Misal orang kecewa sama gaji, karena dia berharap gajinya lebih besar dari kenyataan yang dia terima. Kita kecewa sama teman, karena dia tidak berperilaku seperti yang kita harapkan, saya mengecewakan teman karena mungkin pekerjaan saya tidak bagus, saya kurang ramah, atau saya yang terlalu galak, kita kecewa sama diri sendiri karena idealisme kita tentang ‘apa yang seharusnya kita’ tidak mewujud. Then, bum! It becomes a disappointed ting.

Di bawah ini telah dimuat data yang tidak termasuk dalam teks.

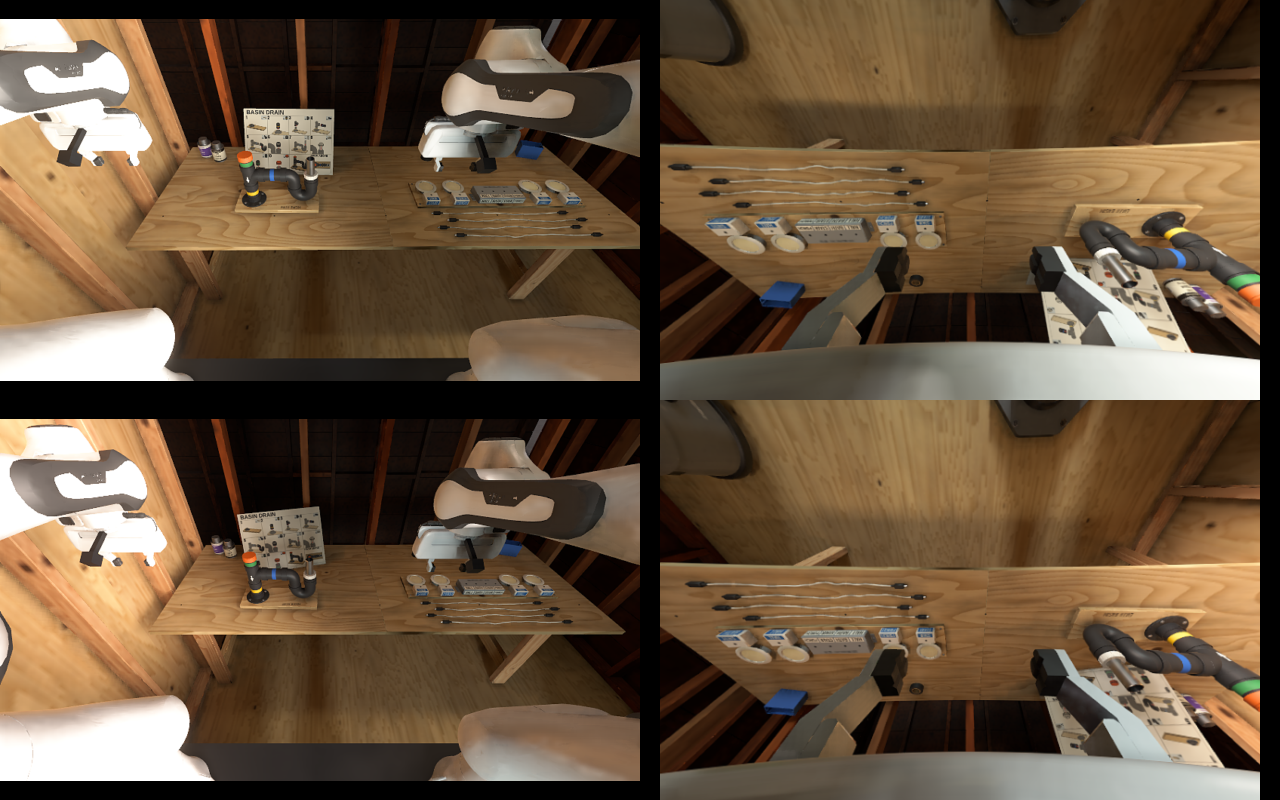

So, what we have to do? Ada dua cara menurutku. Mencoba berdamai dan menerima kenyataan yang ada, atau mulai mengusahakan harapan kita. Supaya harapan dan kenyataan menjadi satu garis lurus.

Jika kecewa dengan gaji, cara terbaik untuk menghilangkan kekecewaan adalah mencoba menerima/bersyukur dengan gaji, atau mengusahakan pekerjaan baru yang gajinya sesuai dengan harapan kita.

Tapi ketika kamu kecewa sama teman, tentu kamu tidak bisa membuangnya begitu saja dan menggantinya dengan yang baru. Yang bisa kita lakukan adalah menerima dia apa adanya, bertoleransi, atau pilihan yang lebih menarik adalah memukul kepalanya dengan sepatu dan bilang “hei, sikapmu menyebalkan, ubah itu!” Idealnya sih, ada komunikasi dua arah.

Dan yang terberat adalah ketika kamu kecewa pada dirimu sendiri. Sangat susah berdamai dengan diri sendiri. But we have to start learning, atau mulai mengusahakan ‘apa yang seharusnya kita’.

March 3, 2012

Omongan > Aksi

Sebenarnya saya paling benci pada orang yang membenci orang lain hanya karena alasan mereka berbeda. Misalnya: Orang membenci orang nasrani, hanya karena mereka berbeda agama. Orang muslim kolot yang membenci muslim liberal.

Dan tanpa saya sadari saya telah berada dalam dalam posisi itu, membenci orang karena mereka tidak menghargai orang lain (dan lebih sombongnya lagi saya merasa saya telah menghargai orang lain). Lalu apa bedanya saya dengan mereka? Toh saya belum bisa menghargai mereka yang bertoleransi rendah.

Saya juga paling benci sama mereka yang omong kosong doang. Sumpah, ini saya merasa benar-benar menjadi orang paling sombong sedunia. Tapi sungguh saya paling benci pada mereka yang bilang “itu produk kapitalis, kasian orang-orang miskin dan terpinggirkan, mereka akan semakin miskin”. Mentertawakan mereka yang suka main ke mall dan have fun di sana. Tapi beberapa hari kemudian mereka belanja di carefour, belanja di indomaret, dan maret-maret yang lain, beratus-ratus ribu rupiah. Hey! Mana antikapitalismu?

Apa salahnya main ke mall dan have fun di sana. Nggak dosa kok, toh nggak tiap hari juga kita ke sana. Dan saya sih lebih memilih untuk tutup mulut, tapi belanja di tetangga, di warung-warung kecil di sekitar kita, dari pada belanja ke alfamart hanya demi mengejar gengsi doang. Menurutku itu salah satu bentuk perlawanan terhadap kapitalis yang lebih efektif.

Aku juga paling benci pada orang yang sok feminis, but they don’t know about feminism at all. Mereka koar-koar but they know nothing. Kadang saya pengen bilang pada mereka “hey, baca buku ini dulu, sebelum ngomong kayak gitu”. Sombong banget nggak sih saya? Pengetahuan belum seberapa tapi gayanya sudah selangit. Pada intinya saya membenci orang yang ngomongnya lebih besar dari pengetahuan atau aksi mereka.

But, hey! Sapa saya men-judge mereka? Toh, saya bukan sapa-sapa. Saya hanyalah salah satu contoh manusia yang saya benci. Membenci atau menilai orang lain hanya karena mereka berbeda dari saya.